Comment Re:I don't understand the version control complain (Score 2) 346
Mod parent up. Seriously. Loudly: TRACK-CHANGES IS NOT VERSION CONTROL.
Say it again: TRACK-CHANGES IS NOT VERSION CONTROL.
"Version" implies, well, a version of a document, a stopping point, a revision of the whole. Tracking a version of a document is a point construct; not at all the same thing as tracking the flow of changes over the course of a period of work. One is a node, the other's an edge. One's a pixel, the other's a vector. Not the same thing.
Both are really useful, but they're different tools for different purposes. As the parent posted, if anyone in a workgroup hits "accept all changes" the tracking is gone. Anyone using track-changes as version control -- expecting never to accept changes, and worse, puttering along with the idea that rolling back through tens of thousands of incremental changes is a remotely practicable rollback function -- is a moron.
On the other hand, true version control is analgous to an audit function.
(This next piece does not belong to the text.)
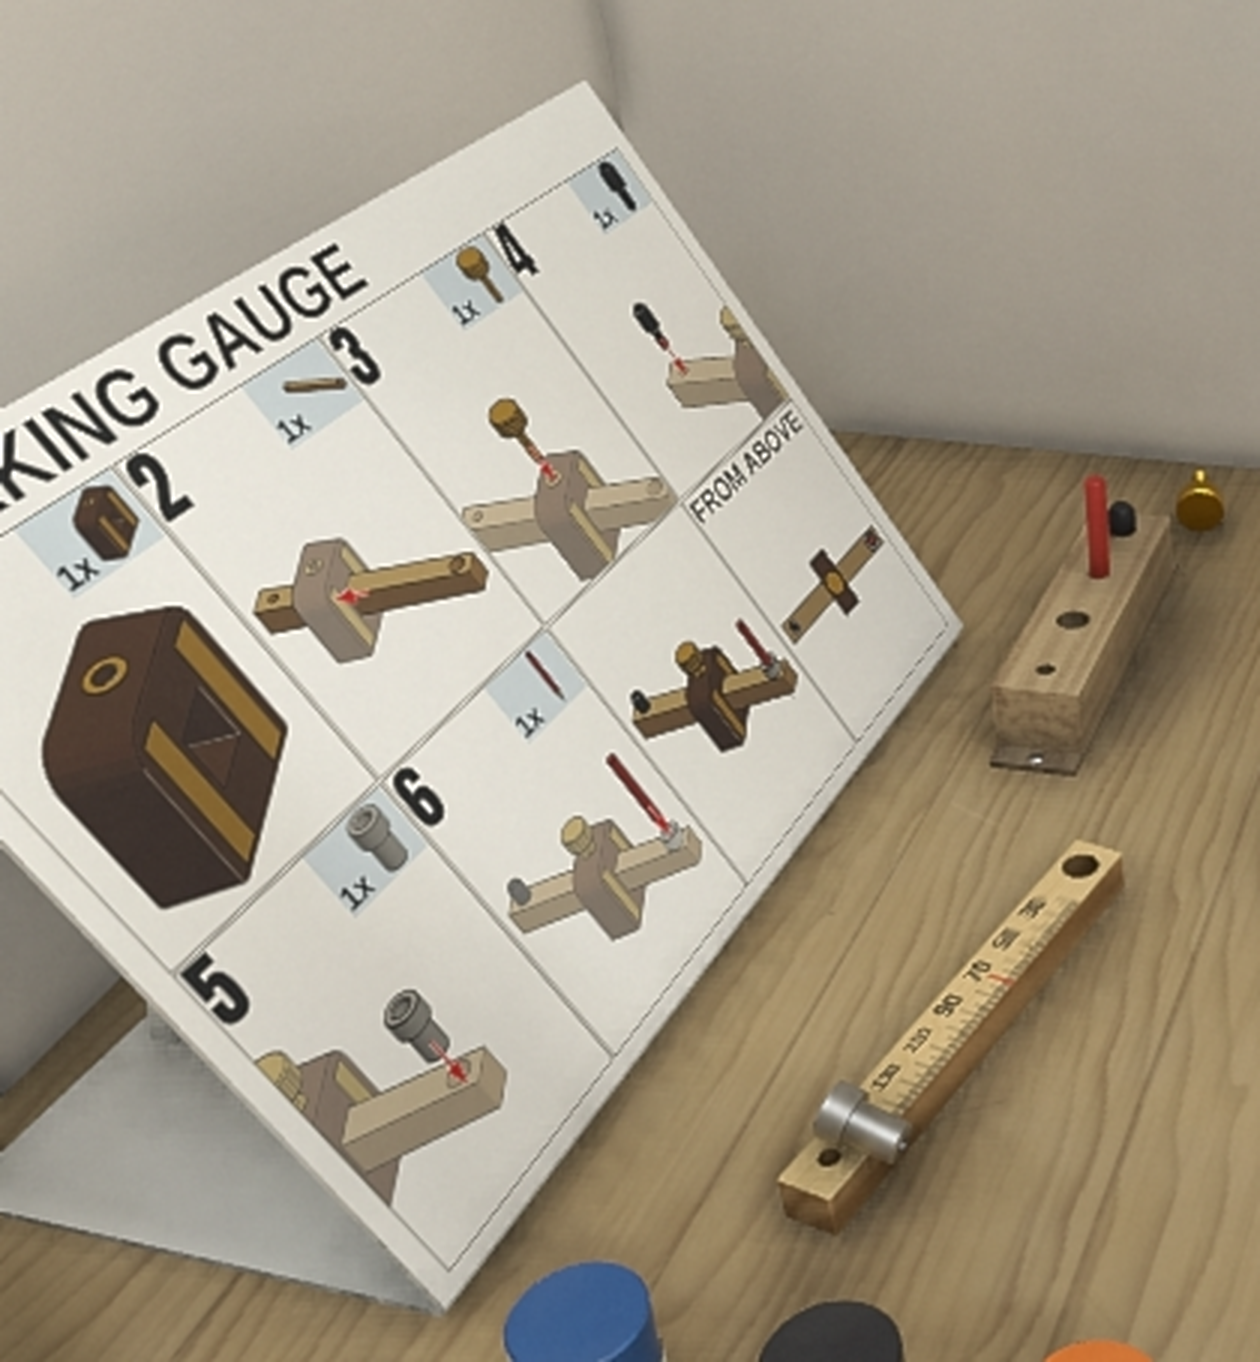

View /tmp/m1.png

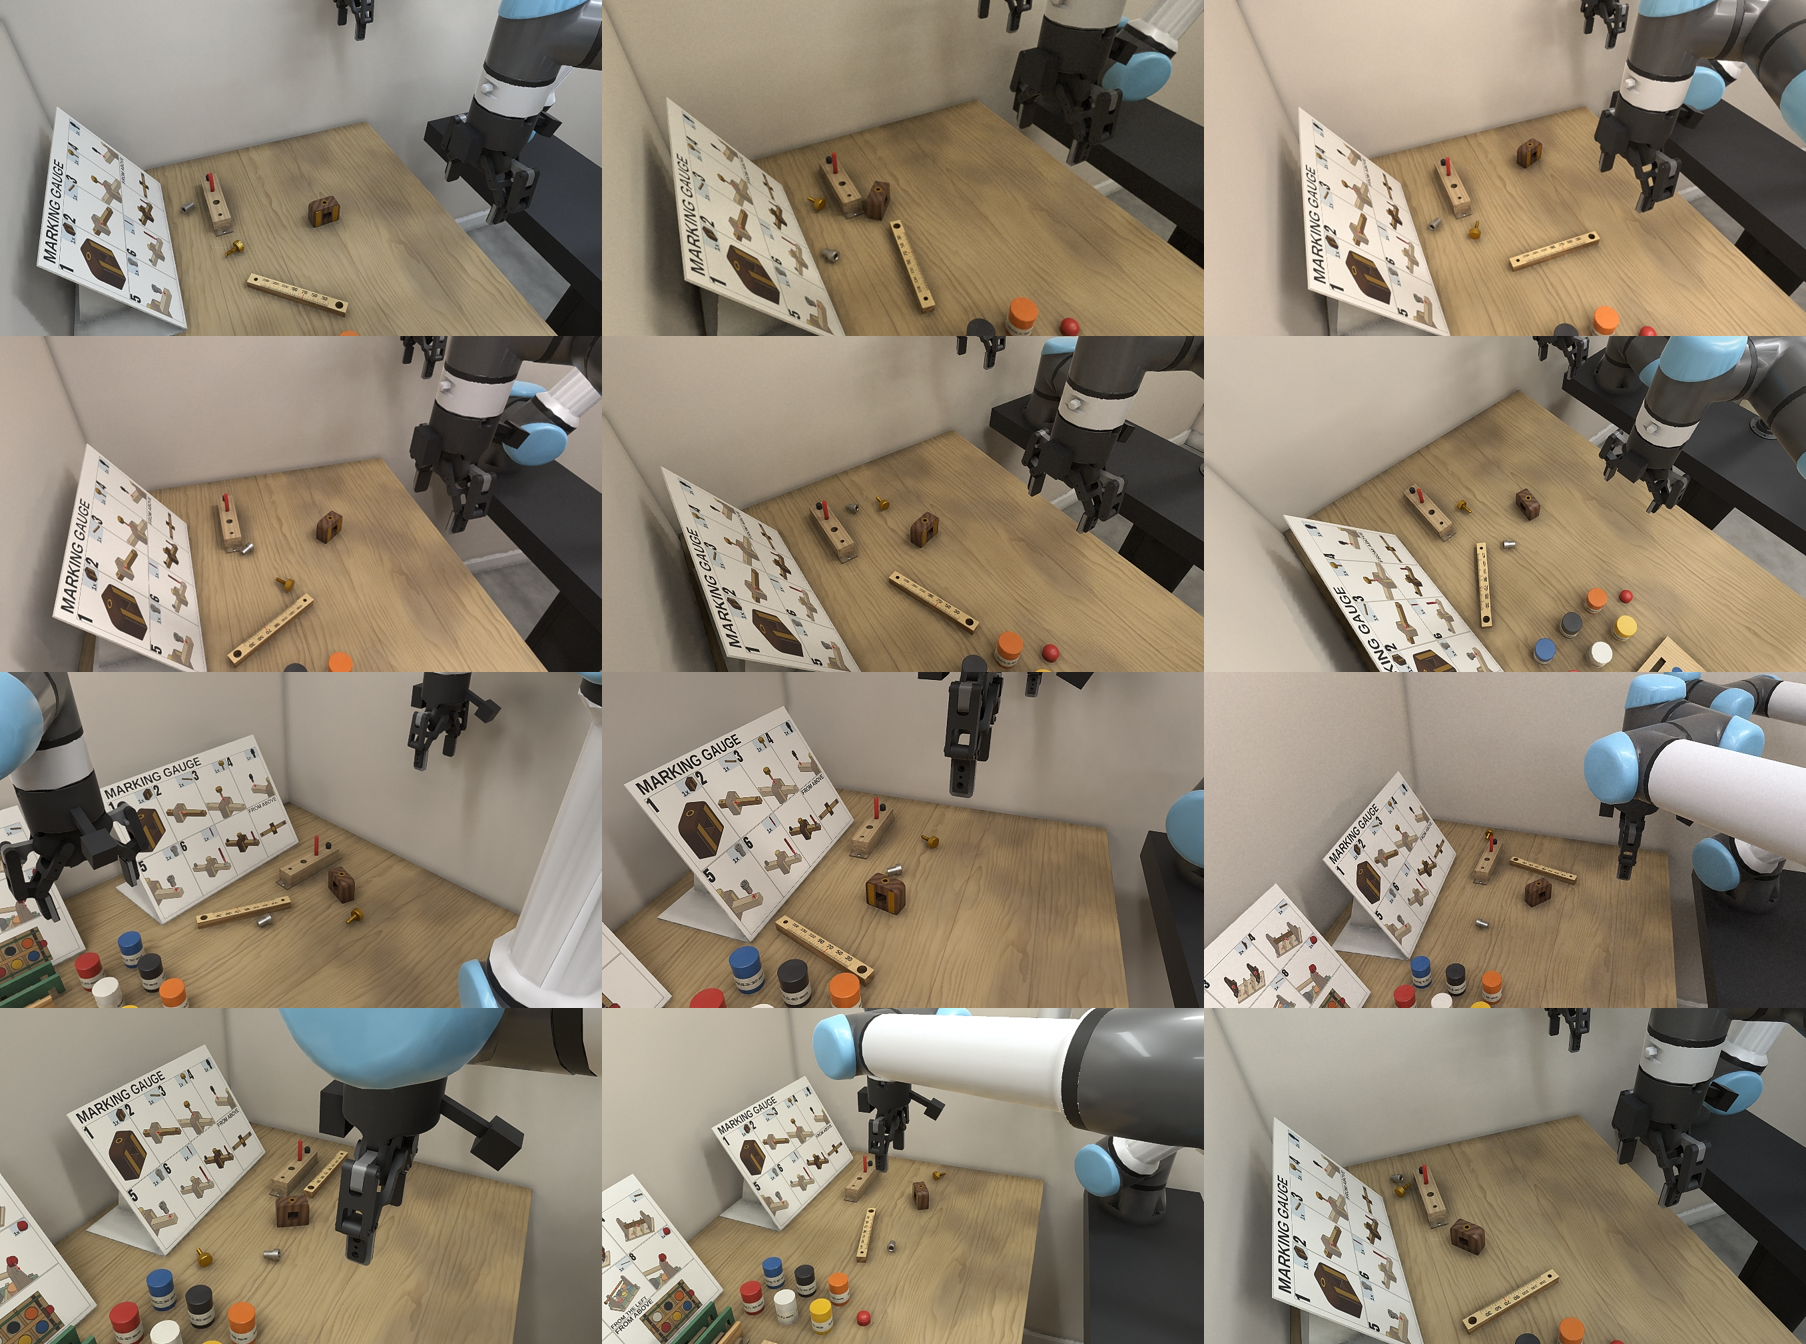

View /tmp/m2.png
Writers in a workgroup should not be able to defeat version control adopted by that workgroup. Seriously, it should not be easy to lose track of versions or toast the ability to roll back to an earlier version, which in the current state of word processing software (local or in the cloud) means version control has to be external to the document itself. Google Docs' record of explicit saves is pretty close. Wikipedia's history of change commits is dead on. Track-changes is something else entirely.